Is it Appropriate to Accept Gifts from Patients and Their Families?
While the season of goodwill isn't too far away, for nurses, expressions of gratitude happen all year long. Patients and their families often show their appreciation for the care they've received with gifts ranging from cards and flowers to clothing and cookies. While the majority of these are given and received in good faith, there are instances where this can detrimentally impact nurse-patient relationships. This article examines the surprisingly thin line between what's appropriate or not when accepting tokens of thanks.
For patients, gift-giving without expecting anything in return has been proven to improve psychological health. Items that range from cookies, flowers and cards to more personal offerings such as handknitted clothing are offered in line with cultural or religious practices or just as a "thank you". This can reinforce trust and increase patient autonomy in a situation where they otherwise may lack it, such as in care settings.
For healthcare practitioners, small gifts are often a welcome appreciation for their care and expertise in what can be a challenging job.
But is it appropriate to accept gifts from patients and their families? The short answer is: It depends. To decide whether a patient gift is appropriate, it's vital to first understand the value and motive behind the gift.
Some believe that accepting items with a significant monetary or emotional value can negatively influence clinical judgment, create an emotional attachment or even lead to preferential treatment. These items could be as obvious as money or as seemingly innocent as a handmade item of clothing.
In terms of regulations, hospital or center policy usually states that accepting cash gifts or gift cards is prohibited. The National Council of State Boards of Nursing meanwhile goes further, stating that "accepting inappropriate gifts beyond a thank-you card or a gift of food to the unit is a warning sign in crossing professional boundaries."
This is a view held by Jamie Bacharach of Acupuncture Jerusalem, who says "as well-intended as a gift may seem, problems arise in instances in which the gift is inappropriate or leads to inappropriate patient-practitioner relationships."
So what should nurses do when presented with gifts?
Although it's unacceptable for a nurse to accept a gift of large monetary value, smaller tokens of appreciation might be suitable.

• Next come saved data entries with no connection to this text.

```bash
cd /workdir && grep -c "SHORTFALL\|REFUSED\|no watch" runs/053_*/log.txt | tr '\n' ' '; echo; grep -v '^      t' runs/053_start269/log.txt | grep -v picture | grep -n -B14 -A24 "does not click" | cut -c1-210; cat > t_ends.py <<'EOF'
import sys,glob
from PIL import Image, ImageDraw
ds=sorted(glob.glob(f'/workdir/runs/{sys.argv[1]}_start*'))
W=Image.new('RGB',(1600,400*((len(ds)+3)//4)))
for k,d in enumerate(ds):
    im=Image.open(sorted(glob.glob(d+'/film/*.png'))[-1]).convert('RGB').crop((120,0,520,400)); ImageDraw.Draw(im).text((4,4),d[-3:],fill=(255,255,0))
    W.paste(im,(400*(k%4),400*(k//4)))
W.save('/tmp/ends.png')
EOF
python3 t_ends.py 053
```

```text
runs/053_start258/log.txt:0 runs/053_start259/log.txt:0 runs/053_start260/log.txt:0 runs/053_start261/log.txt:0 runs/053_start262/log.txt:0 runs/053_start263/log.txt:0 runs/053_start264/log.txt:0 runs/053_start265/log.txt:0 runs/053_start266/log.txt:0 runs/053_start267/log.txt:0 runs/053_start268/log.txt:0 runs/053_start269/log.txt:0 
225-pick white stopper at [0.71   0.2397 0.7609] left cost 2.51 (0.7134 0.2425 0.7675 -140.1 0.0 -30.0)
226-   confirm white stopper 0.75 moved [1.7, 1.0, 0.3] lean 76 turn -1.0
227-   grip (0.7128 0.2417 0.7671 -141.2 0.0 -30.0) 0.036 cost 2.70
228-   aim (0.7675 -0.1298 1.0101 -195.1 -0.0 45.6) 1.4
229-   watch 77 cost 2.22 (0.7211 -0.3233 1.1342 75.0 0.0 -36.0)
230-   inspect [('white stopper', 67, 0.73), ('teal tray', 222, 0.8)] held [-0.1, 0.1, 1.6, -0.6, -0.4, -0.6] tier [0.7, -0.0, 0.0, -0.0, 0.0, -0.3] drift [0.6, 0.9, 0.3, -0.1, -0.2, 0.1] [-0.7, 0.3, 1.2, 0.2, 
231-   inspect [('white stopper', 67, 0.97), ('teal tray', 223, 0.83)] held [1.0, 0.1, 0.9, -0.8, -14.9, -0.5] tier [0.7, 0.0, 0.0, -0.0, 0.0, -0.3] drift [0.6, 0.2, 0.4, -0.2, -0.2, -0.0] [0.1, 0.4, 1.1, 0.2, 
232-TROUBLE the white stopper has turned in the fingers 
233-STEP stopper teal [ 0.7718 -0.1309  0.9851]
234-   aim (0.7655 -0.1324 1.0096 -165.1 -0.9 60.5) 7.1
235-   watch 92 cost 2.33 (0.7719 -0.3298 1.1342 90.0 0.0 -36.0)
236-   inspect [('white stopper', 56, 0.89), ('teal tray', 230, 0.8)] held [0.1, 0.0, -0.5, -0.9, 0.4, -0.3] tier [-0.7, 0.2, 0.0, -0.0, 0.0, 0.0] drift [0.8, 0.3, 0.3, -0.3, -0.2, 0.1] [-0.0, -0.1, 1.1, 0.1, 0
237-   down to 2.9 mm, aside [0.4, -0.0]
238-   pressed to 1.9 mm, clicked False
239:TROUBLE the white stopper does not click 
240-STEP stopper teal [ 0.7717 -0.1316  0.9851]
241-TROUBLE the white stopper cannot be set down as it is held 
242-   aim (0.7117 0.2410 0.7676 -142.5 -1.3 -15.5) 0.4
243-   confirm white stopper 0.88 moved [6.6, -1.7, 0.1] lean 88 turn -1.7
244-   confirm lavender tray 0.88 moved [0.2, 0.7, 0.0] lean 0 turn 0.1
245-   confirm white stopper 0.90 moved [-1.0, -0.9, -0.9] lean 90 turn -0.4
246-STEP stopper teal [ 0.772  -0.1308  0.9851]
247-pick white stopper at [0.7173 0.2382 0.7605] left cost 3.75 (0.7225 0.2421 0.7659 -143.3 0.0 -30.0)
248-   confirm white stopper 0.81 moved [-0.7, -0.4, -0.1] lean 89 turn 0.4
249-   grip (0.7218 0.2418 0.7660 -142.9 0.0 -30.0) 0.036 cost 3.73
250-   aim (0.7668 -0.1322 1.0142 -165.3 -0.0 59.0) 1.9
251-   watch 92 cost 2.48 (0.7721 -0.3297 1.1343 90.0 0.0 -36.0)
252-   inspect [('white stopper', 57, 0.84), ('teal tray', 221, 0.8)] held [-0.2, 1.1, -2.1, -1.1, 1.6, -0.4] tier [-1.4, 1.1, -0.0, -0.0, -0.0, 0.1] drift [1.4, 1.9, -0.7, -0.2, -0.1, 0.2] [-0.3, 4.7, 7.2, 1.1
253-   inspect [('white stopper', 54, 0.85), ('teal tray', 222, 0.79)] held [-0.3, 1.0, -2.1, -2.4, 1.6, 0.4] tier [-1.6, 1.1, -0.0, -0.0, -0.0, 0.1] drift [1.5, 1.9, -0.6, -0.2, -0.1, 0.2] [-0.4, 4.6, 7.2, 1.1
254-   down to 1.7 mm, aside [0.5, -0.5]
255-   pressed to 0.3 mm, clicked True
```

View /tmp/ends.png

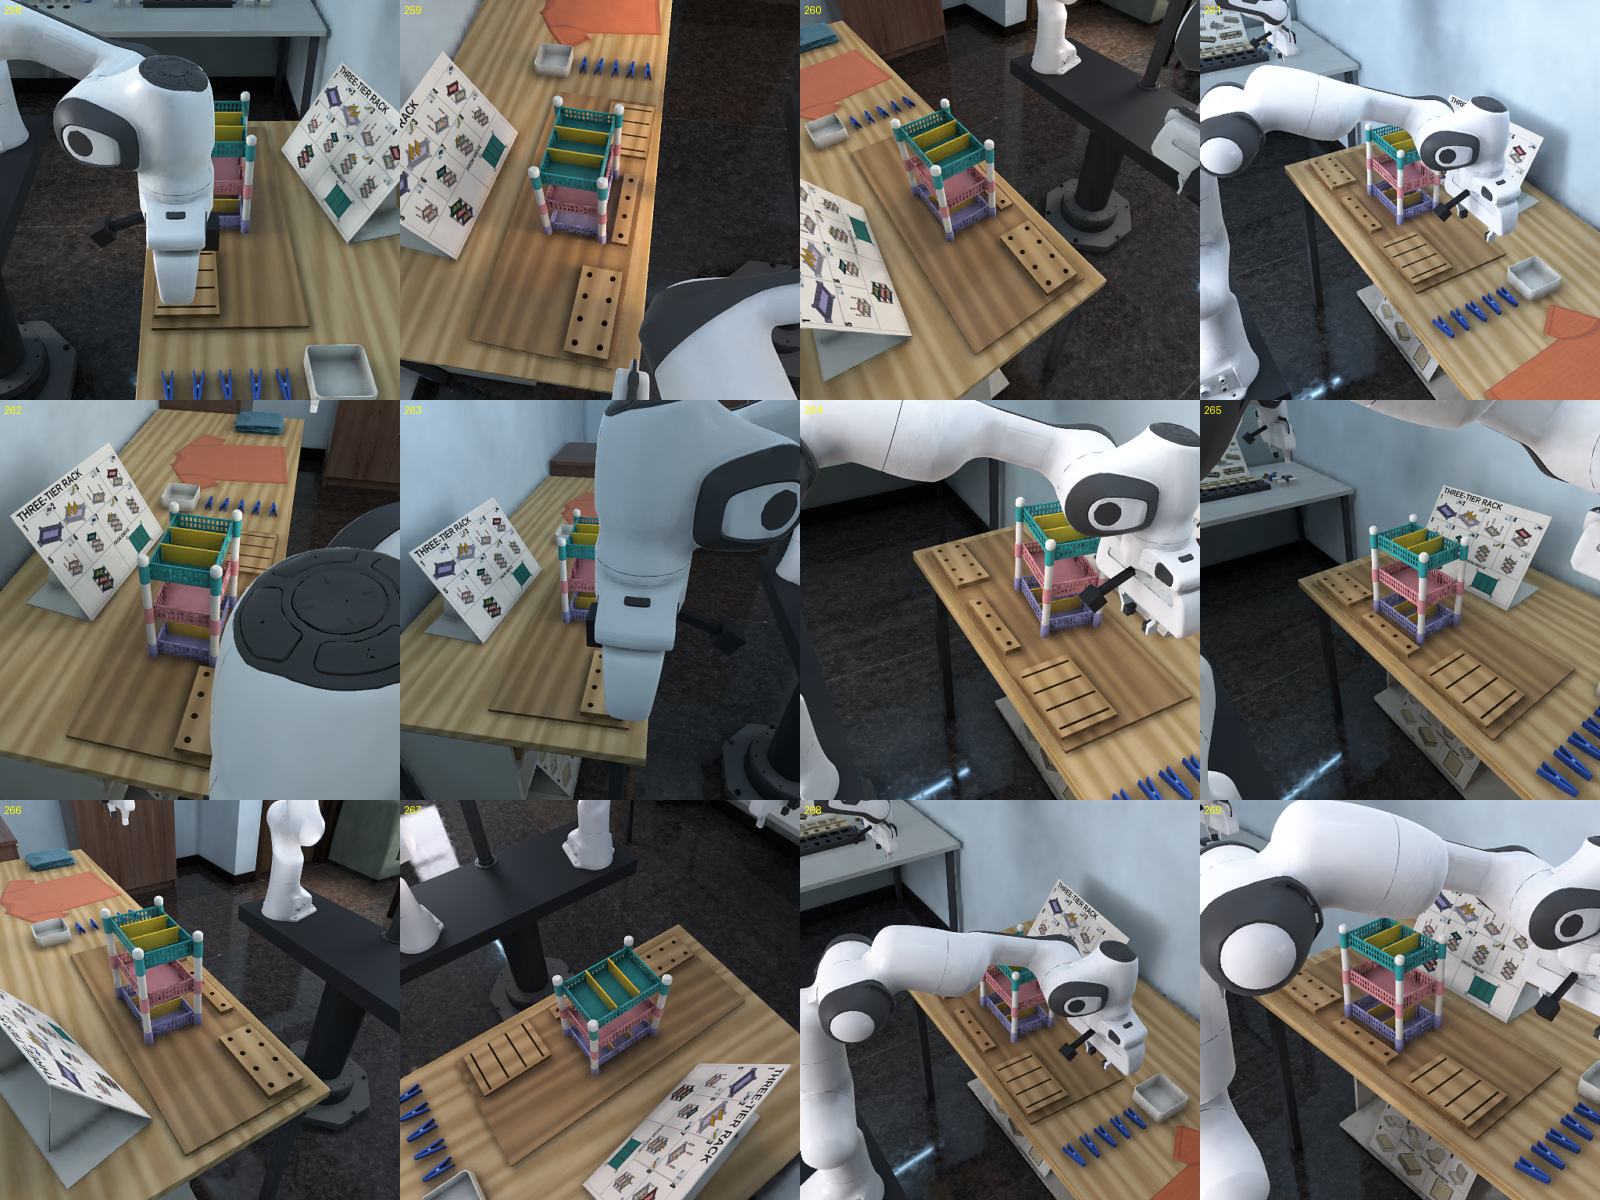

Dr. Nikola Djordjevic, MD, co-founder of MedAlertHelp.org, agrees. "I don't think it's okay to accept any major gift from patients. That being said, I believe some smaller gifts that show appreciation are always a nice thing to receive. This includes letters from patients, photos, tiny souvenirs or perhaps bouquets of flowers." Each case has to be taken on its own merit, and for items that don't fall under obvious policy and cause consternation, answering the following two questions can help:
- Would you be comfortable having colleagues know about the gift?
- Will this affect any further professional interactions?
If the answer to either question is less than an emphatic no, it's probably best to decline as tactfully as possible.
A tactful approach
Declining a gift can be difficult, especially when you're worried about hurting your patient's feelings, cultural beliefs and potentially damaging a relationship. That being said, it's better to take this approach than fall foul of professional standards (or regulations).
For items of value, consider suggesting a charitable organization instead. Bacharach endorses this approach. "Rather than accept a gift, a practitioner can appeal to their patient to make a donation to a charitable foundation if they insist on giving or contributing something in their name. It's a healthier, cleaner solution than gift acceptance."
Gifts that may not be inherently valuable and yet still not appropriate, such as personal belongings, can be gently refused by pointing out professional codes of ethics and the rationale behind it. Ultimately, the vast majority of gifts are intended as well-meaning gestures. This means that a refusal is unlikely to offend if accompanied by such a reason.